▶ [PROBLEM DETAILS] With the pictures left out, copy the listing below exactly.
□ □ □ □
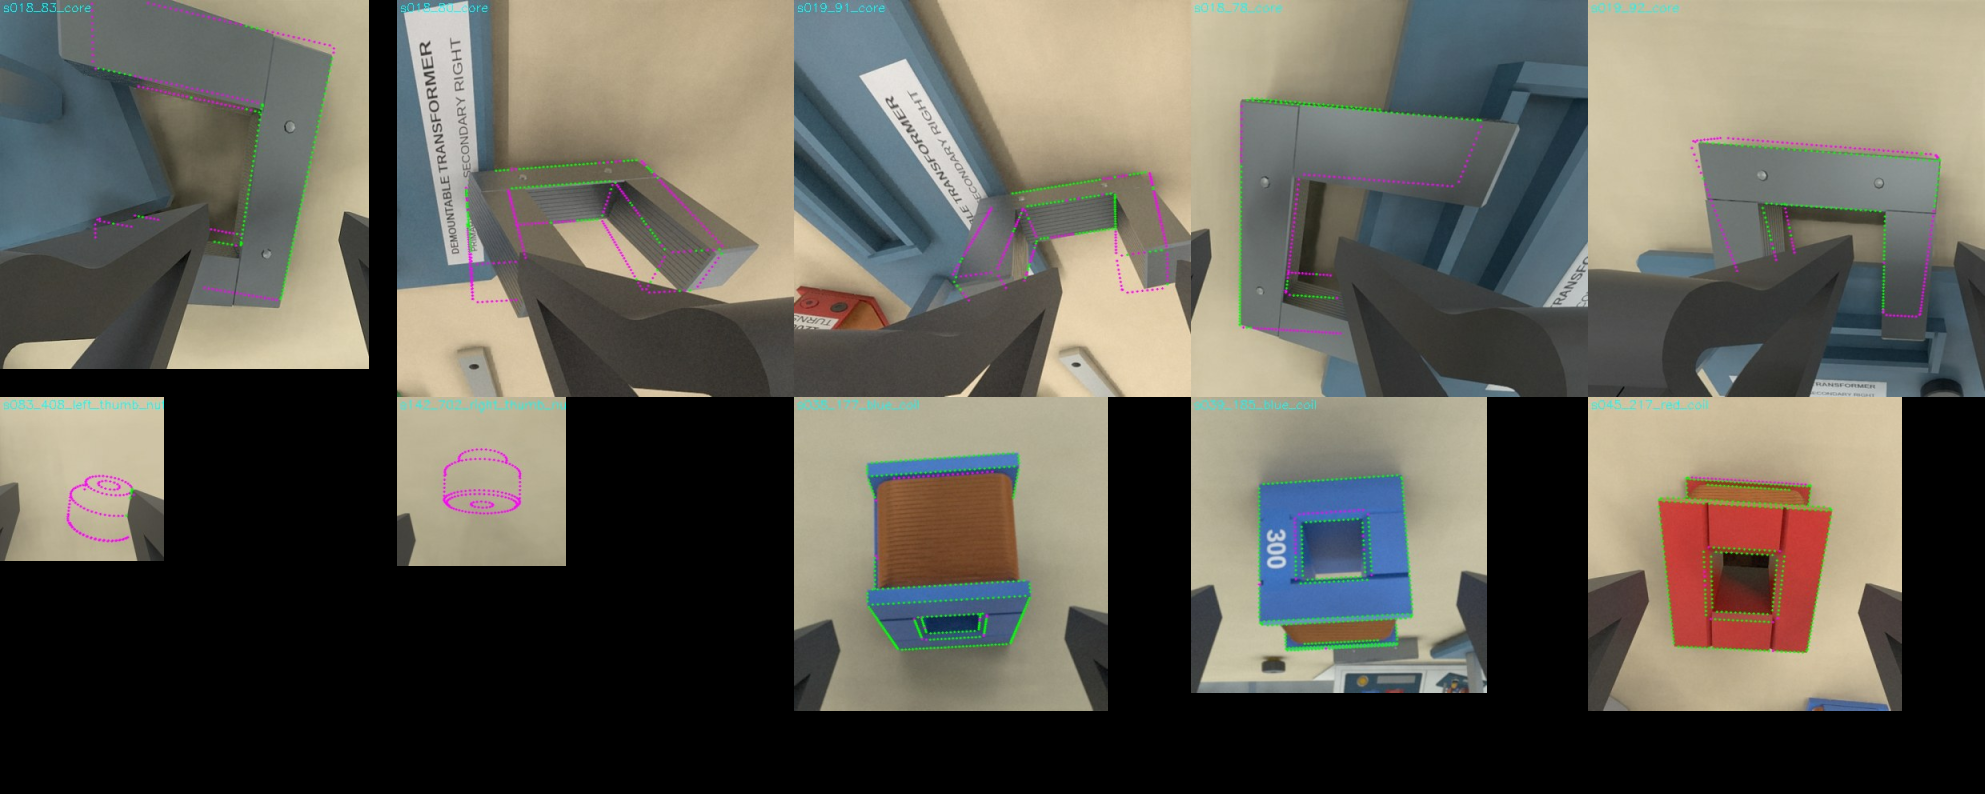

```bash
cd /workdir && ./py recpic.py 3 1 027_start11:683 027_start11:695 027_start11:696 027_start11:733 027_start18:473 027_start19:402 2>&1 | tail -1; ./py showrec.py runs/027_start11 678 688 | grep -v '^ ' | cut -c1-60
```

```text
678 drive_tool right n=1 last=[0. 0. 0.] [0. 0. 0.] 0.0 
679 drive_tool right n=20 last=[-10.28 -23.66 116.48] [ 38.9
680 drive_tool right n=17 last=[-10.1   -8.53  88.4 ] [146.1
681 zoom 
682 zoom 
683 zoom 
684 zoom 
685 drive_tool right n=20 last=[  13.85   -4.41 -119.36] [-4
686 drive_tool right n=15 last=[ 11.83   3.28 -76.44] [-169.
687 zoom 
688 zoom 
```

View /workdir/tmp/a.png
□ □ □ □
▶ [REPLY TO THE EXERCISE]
```bash
cd /workdir && ./py recpic.py 3 1 027_start11:683 027_start11:695 027_start11:696 027_start11:733 027_start18:473 027_start19:402 2>&1 | tail -1; ./py showrec.py runs/027_start11 678 688 | grep -v '^ ' | cut -c1-60
```

```text
678 drive_tool right n=1 last=[0. 0. 0.] [0. 0. 0.] 0.0 
679 drive_tool right n=20 last=[-10.28 -23.66 116.48] [ 38.9
680 drive_tool right n=17 last=[-10.1   -8.53  88.4 ] [146.1
681 zoom 
682 zoom 
683 zoom 
684 zoom 
685 drive_tool right n=20 last=[  13.85   -4.41 -119.36] [-4
686 drive_tool right n=15 last=[ 11.83   3.28 -76.44] [-169.
687 zoom 
688 zoom 
```

View /workdir/tmp/a.png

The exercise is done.